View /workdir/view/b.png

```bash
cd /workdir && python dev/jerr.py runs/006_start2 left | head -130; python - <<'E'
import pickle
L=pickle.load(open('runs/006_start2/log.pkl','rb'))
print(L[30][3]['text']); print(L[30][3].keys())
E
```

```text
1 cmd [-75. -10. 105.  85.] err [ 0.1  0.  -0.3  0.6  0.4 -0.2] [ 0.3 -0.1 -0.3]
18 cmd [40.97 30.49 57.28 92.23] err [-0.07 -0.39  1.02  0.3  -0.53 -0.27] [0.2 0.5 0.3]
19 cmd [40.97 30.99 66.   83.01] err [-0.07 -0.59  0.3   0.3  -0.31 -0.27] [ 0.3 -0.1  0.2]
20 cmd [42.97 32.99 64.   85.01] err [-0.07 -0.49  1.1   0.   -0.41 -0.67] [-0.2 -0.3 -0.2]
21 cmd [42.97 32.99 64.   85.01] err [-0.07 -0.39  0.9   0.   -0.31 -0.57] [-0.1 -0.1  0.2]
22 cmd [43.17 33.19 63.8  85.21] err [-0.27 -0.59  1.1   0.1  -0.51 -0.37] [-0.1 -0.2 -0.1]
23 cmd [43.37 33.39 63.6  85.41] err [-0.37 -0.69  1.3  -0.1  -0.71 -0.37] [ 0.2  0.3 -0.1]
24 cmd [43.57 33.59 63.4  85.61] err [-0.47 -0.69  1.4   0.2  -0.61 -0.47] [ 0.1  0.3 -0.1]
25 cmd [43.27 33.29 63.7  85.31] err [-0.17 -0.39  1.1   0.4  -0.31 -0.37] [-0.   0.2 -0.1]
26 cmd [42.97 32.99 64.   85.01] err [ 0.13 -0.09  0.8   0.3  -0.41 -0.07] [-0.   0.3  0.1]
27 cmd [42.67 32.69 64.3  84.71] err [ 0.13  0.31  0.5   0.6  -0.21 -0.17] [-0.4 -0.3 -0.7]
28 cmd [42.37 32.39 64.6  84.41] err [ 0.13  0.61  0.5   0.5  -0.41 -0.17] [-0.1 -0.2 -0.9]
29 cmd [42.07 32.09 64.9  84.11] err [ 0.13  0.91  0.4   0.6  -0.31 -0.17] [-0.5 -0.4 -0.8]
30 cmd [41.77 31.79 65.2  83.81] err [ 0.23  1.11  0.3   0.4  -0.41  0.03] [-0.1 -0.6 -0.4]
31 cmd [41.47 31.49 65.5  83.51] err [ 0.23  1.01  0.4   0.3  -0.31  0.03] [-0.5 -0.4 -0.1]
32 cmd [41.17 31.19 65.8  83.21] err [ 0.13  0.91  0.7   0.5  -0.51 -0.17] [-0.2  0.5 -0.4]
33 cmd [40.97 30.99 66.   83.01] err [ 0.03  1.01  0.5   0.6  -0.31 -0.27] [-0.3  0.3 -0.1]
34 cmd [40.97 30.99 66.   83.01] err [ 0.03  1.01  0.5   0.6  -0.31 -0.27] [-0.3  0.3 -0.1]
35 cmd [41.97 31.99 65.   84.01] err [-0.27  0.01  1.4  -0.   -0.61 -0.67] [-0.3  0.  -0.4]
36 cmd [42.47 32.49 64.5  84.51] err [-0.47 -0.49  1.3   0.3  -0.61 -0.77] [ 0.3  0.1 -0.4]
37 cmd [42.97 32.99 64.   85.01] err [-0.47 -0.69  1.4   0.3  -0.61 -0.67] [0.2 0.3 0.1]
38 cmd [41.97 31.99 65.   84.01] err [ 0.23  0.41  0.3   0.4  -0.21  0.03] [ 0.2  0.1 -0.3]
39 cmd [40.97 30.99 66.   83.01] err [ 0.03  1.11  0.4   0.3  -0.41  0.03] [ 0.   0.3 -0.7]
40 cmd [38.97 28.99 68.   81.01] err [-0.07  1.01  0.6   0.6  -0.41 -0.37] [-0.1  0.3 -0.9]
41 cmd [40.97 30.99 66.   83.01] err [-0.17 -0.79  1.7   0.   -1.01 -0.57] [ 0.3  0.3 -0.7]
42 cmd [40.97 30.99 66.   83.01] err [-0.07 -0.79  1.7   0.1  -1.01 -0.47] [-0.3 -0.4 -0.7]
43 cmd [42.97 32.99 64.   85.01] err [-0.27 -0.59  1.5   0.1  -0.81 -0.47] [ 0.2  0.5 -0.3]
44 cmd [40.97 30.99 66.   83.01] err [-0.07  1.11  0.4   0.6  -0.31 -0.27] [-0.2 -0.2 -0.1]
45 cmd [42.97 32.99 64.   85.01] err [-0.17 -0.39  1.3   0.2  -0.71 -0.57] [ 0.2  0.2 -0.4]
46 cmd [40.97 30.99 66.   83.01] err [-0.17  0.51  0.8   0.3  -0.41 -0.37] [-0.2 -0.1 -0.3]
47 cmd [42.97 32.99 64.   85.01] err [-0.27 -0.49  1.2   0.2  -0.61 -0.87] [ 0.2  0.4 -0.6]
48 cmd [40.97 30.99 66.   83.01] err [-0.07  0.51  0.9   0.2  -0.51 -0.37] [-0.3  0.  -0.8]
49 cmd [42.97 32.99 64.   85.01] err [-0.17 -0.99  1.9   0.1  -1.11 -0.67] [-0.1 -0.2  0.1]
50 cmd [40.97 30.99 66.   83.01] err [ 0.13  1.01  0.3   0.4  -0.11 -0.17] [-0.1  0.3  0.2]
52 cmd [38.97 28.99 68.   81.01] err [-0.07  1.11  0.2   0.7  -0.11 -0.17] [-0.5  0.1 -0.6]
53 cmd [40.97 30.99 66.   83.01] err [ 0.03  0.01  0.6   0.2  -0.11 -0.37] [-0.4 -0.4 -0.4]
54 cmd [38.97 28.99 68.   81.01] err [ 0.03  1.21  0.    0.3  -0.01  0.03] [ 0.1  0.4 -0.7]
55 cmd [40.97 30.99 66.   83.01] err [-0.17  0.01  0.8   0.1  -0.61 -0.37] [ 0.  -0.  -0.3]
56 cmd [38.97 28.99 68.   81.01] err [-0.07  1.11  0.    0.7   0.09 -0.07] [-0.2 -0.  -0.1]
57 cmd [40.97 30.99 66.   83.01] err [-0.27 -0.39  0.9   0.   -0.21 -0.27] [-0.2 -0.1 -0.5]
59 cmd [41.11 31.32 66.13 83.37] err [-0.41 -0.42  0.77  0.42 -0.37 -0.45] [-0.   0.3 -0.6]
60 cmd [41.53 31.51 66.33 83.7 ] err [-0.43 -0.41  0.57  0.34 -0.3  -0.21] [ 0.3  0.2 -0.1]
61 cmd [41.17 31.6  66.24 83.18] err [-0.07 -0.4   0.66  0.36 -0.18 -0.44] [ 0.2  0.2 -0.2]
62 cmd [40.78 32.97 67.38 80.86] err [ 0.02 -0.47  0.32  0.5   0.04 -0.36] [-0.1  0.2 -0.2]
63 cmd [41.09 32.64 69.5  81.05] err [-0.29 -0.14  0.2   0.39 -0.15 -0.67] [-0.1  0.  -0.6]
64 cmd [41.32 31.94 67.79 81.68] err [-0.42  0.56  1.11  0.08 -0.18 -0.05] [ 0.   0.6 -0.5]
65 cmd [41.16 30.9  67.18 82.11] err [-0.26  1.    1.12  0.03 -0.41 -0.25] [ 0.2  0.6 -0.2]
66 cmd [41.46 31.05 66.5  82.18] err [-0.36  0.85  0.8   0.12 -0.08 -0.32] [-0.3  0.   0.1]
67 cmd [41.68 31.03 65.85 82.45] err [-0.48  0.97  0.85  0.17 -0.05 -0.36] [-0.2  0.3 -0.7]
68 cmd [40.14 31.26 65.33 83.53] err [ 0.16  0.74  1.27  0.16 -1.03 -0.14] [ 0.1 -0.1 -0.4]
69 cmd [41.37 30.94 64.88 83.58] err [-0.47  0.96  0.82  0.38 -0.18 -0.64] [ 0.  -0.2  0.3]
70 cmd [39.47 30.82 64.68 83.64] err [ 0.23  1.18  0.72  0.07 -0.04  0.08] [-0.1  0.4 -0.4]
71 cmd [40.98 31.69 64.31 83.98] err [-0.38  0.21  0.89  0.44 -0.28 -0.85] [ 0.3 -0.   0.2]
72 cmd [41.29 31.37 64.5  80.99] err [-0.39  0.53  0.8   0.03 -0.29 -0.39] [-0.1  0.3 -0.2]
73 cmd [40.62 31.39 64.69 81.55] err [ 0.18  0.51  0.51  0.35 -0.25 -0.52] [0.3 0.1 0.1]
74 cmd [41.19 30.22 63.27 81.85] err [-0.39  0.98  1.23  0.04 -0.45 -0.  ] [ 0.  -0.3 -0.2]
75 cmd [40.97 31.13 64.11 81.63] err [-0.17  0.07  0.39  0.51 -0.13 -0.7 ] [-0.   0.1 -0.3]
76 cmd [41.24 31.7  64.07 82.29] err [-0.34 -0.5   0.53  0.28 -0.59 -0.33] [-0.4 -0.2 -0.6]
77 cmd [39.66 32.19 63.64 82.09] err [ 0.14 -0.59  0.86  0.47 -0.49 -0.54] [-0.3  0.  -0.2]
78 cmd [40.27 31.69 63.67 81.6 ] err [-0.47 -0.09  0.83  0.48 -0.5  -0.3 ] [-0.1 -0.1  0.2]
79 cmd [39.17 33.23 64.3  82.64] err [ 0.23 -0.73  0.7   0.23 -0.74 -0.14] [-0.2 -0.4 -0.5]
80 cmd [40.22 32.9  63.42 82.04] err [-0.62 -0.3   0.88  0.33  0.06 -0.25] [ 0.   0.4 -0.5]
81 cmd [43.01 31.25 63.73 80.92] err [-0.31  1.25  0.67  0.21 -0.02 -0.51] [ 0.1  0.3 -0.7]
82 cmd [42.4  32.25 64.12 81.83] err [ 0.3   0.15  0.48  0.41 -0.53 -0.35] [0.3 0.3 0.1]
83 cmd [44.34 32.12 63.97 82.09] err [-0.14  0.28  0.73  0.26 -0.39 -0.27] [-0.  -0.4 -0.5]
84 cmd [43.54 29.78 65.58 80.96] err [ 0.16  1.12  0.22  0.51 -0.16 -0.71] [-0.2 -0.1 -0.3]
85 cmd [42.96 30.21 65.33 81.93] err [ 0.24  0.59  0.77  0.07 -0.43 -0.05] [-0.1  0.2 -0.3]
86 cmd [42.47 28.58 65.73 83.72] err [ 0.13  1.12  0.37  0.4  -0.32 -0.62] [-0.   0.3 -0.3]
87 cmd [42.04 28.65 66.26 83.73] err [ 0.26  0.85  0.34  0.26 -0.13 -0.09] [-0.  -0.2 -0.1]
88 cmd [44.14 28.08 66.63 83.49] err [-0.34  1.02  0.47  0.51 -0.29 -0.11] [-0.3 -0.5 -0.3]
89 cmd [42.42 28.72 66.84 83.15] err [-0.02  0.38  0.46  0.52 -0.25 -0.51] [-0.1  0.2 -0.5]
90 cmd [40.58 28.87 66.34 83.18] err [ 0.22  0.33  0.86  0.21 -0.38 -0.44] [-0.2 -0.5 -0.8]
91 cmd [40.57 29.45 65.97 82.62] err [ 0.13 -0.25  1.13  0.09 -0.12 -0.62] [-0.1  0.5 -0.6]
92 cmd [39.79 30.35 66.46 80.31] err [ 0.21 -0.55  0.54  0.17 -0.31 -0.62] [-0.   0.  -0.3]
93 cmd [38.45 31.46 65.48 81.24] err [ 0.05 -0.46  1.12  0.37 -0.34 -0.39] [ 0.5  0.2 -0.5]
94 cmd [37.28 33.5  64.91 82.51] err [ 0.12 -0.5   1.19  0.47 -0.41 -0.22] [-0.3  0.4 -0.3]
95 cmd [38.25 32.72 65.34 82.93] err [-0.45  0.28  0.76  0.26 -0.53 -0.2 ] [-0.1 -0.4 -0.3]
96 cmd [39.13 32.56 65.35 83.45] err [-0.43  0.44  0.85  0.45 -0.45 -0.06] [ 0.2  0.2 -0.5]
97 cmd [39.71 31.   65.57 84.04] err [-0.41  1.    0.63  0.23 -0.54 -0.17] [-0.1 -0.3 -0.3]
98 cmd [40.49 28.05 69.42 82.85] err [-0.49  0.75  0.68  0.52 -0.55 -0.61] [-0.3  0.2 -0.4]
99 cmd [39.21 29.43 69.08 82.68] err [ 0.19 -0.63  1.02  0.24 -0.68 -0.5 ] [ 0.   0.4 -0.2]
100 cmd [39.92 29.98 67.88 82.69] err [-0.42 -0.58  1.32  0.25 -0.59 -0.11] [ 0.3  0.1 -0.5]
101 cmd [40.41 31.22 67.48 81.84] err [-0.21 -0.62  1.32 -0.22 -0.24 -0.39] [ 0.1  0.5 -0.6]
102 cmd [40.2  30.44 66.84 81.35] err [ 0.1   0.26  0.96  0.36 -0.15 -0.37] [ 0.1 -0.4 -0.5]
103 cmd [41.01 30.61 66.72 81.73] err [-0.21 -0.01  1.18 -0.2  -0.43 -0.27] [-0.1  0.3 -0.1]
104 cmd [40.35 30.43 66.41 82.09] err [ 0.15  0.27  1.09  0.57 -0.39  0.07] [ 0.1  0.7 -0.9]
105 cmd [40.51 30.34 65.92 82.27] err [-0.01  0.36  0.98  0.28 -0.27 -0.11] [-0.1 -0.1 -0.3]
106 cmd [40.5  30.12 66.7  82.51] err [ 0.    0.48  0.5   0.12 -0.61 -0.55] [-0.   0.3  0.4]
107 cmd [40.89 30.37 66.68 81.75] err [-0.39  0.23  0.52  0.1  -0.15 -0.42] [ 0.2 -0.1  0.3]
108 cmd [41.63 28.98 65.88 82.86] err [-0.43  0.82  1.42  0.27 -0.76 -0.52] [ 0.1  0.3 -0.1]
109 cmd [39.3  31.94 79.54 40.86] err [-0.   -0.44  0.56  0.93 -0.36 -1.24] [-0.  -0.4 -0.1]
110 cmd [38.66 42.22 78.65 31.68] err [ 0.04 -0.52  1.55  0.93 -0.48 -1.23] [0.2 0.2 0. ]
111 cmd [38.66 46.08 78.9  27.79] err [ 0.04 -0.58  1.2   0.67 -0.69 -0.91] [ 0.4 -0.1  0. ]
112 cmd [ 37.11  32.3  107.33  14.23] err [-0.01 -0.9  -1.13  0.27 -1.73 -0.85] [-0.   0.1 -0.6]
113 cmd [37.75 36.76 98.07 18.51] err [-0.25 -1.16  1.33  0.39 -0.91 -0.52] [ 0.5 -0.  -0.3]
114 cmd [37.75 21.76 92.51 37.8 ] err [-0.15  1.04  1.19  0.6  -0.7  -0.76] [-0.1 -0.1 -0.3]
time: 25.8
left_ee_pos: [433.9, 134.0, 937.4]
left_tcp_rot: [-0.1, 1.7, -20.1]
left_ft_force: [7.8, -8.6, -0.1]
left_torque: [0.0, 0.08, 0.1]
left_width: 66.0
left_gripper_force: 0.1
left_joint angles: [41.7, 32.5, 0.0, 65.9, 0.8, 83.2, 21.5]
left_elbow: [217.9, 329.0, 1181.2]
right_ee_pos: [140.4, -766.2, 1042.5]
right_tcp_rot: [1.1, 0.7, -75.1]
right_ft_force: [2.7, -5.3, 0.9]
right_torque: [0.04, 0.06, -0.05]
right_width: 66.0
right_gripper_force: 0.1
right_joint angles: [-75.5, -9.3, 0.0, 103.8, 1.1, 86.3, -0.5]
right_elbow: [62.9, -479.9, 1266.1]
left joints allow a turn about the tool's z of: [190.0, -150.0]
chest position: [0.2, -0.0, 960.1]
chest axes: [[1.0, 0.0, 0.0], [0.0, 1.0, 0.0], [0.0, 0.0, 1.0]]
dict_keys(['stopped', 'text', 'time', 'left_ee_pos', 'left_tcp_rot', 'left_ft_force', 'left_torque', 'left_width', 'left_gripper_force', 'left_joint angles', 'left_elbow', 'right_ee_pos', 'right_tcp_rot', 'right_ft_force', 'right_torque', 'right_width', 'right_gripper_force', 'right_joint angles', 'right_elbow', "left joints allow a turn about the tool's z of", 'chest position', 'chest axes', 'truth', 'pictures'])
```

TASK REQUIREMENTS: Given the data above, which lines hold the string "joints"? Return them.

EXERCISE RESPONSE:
left joints allow a turn about the tool's z of: [190.0, -150.0]
dict_keys(['stopped', 'text', 'time', 'left_ee_pos', 'left_tcp_rot', 'left_ft_force', 'left_torque', 'left_width', 'left_gripper_force', 'left_joint angles', 'left_elbow', 'right_ee_pos', 'right_tcp_rot', 'right_ft_force', 'right_torque', 'right_width', 'right_gripper_force', 'right_joint angles', 'right_elbow', "left joints allow a turn about the tool's z of", 'chest position', 'chest axes', 'truth', 'pictures'])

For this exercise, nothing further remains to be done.